= Praise to the Living God =

American Judeo-Christian hymn
"Praise to the Living God" is an American Judeo-Christian hymn written in 1884 by Max Landsberg and Newton Mann. It was revised in 1910 by William C. Gannett.

== History ==
Landsberg was a Jewish rabbi of German origin in Rochester, New York. In 1884, he approached Mann, a Unitarian minister, for assistance in adapting the British Methodist hymn "The God of Abraham Praise", itself a loose and Christianized translation of the Jewish hymn "Yigdal", into a more accurate and less Christianized translation of "Yigdal" for interfaith use.

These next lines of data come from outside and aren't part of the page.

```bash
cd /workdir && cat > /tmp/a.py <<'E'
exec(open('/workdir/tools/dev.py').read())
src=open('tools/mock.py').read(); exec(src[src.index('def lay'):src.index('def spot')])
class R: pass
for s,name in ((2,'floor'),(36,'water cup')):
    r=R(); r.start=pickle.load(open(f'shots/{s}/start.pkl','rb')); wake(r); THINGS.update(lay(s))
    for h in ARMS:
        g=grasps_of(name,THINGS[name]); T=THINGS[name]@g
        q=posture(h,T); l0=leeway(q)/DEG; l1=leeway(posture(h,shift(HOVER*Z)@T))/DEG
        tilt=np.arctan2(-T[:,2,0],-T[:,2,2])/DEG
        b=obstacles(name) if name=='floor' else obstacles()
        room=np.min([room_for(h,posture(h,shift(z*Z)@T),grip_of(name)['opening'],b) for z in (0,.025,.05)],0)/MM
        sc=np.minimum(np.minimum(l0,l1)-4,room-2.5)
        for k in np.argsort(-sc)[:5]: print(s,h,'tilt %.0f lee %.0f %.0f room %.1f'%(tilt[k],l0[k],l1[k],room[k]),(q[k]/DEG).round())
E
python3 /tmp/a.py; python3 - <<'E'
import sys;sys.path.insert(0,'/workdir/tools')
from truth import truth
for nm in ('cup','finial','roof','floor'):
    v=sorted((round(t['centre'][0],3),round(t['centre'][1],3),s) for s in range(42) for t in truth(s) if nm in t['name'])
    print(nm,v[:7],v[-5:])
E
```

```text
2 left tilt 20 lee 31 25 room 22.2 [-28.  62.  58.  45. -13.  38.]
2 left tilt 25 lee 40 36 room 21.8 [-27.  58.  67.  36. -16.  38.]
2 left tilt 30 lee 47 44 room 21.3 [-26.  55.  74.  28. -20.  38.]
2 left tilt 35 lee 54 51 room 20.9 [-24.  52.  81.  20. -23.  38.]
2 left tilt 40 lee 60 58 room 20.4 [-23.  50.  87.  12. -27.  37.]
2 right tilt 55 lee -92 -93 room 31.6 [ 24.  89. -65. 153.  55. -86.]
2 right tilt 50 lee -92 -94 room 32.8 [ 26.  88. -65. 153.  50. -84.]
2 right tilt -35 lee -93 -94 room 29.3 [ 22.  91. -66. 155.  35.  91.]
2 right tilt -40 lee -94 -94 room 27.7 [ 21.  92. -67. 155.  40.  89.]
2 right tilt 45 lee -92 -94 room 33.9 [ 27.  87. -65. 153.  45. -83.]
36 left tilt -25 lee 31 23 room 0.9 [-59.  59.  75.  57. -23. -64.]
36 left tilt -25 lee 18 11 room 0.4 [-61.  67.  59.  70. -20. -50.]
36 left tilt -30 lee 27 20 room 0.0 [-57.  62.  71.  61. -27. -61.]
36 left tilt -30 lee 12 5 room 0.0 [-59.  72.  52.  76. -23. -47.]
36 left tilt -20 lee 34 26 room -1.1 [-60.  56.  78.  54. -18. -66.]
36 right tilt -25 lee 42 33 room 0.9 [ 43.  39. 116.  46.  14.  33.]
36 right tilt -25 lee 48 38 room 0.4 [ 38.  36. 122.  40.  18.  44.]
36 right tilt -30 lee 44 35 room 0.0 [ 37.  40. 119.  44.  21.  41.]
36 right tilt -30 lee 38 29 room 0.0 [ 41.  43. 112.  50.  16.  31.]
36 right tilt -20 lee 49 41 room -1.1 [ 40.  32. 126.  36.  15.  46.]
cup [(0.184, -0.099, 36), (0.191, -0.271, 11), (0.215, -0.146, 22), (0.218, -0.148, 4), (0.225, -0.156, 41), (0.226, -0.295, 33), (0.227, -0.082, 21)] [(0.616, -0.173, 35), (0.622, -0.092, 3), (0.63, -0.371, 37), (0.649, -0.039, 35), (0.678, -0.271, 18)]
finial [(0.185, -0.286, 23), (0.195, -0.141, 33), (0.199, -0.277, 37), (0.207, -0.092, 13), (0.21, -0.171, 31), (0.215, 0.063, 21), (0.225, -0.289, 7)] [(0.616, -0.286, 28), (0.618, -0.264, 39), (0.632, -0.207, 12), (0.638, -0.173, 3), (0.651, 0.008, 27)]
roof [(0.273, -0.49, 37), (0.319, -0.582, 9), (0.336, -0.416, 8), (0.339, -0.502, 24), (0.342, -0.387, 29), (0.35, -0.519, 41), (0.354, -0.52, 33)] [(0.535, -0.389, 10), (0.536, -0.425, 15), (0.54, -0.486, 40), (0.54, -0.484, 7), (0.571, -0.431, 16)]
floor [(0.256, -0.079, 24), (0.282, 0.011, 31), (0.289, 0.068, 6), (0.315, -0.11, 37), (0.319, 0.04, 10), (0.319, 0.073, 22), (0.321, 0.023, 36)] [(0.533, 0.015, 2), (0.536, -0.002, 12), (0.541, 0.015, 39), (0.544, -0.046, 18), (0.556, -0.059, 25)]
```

Mann wrote "Praise to the Living God" as a version of Yigdal that was suitable for use in both Jewish and Christian worship. However, in 1910, William C. Gannett was approached by Landsberg to revise the hymn. A revision was subsequently completed, despite Gannett claiming it was not his work, and the revised hymn first appeared in the Jewish Union Hymnal in the same year.

"Praise to The Living God" and its lyrics have often been combined with other hymns to create hybrids. In the 1930s, for example, "The God of Abraham Praise" was sung to a melody called "Leoni" which was composed by Myer Lyon and adopted by Thomas Olivers as the music for the hymn. In 1933, the editors of The Presbyterian Hymnal decided to replace "The God of Abraham Praise" with "Praise to The Living God" in the hymnal. In order to make the new hymn familiar to the congregation, they set it to the tune of the old hymn and substituted the first line of the old with the first line of the new. Consequently, several American hymnals until the 1980s misattributed "The God of Abraham Praise" to Landsberg and Mann instead of crediting Olivers.